Steele Hill/SDO/Goddard Flight Center/NASA

This Monet-like close-up of an erupting active region (brightest area) combines three color-coded wavelengths of extreme UV light.

Observant Sunspots

Steele Hill/SDO/Goddard Flight Center/NASA

It appears that these pairs of sunspots are peering out from the sun. Sunspots are a little cooler (7,000 degrees F.) and thus appear darker than the sun's surface (10,000 degrees F.). Notice how the surface looks dimpled everywhere you look: each of these granules is the top of a convection cell where hot fluid rises up, spreads out, then sinks back over about 20 minutes. Each granule is about 620 miles across.

Old Man in the Sun

Steele Hill/SDO/Goddard Flight Center/NASA

By sheer coincidence several active regions seen in extreme UV light, without any re-arranging, aligned themselves to resemble a contemplative face.

Flash of a Flare

Steele Hill/SDO/Goddard Flight Center/NASA

A solar flare on August 9, 2011 overwhelmed the SDO imager with such strong light that it caused the brightness to spread out in broken lines above and below the flare site for just a few minutes.

Volcanic Eruption

Steele Hill/SDO/Goddard Flight Center/NASA

Not a volcano really, but a spectacular solar blast of particles called a coronal mass ejection viewed in extreme UV light.

Magnetic Loop Swirls

Steele Hill/SDO/Goddard Flight Center/NASA

A close up of an active region in extreme UV light reveals tangles of loops and coils of arcs.

Sun Shades of Warhol

Steele Hill/SDO/Goddard Flight Center/NASA

This close-up of a solar eruption seemed to lend itself to a modernistic approach with color tables.
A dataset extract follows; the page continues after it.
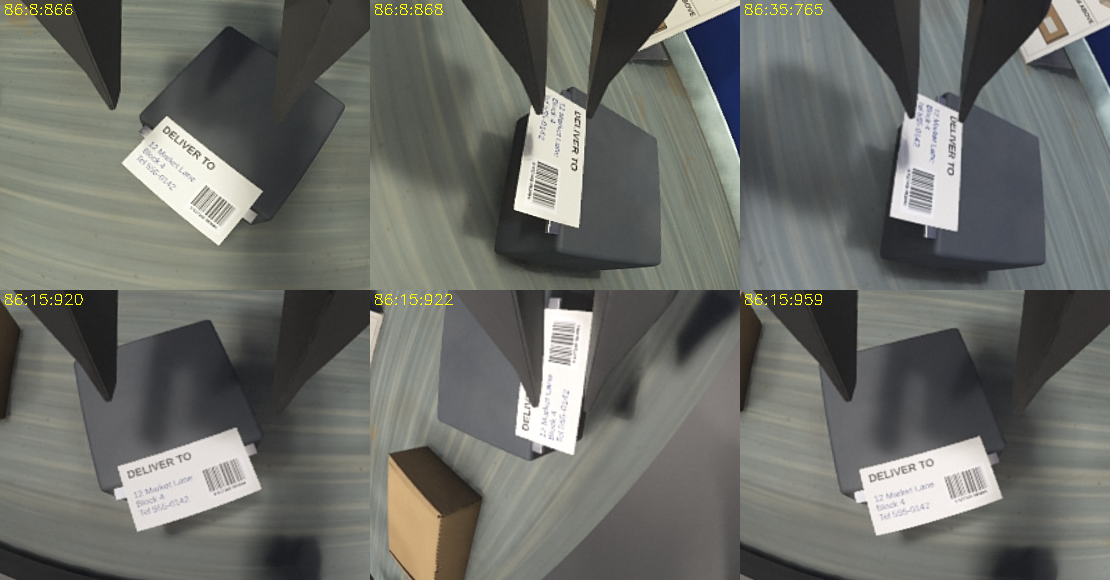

The original image combined three wavelengths in extreme UV light.

Let’s Twist Again

Steele Hill/SDO/Goddard Flight Center/NASA

Prominences are huge clouds of relatively cool dense plasma suspended in the sun's hot, thin corona. At times, they can erupt out into space, propelled by magnetic forces from the Sun’s atmosphere. Ultraviolet emission in this wavelength (ions of helium at 304Å) shows the upper chromosphere (not far above the visible surface) at a temperature of about 100,000 degrees F. For a size comparison, the Earth would be no larger than your little fingertip.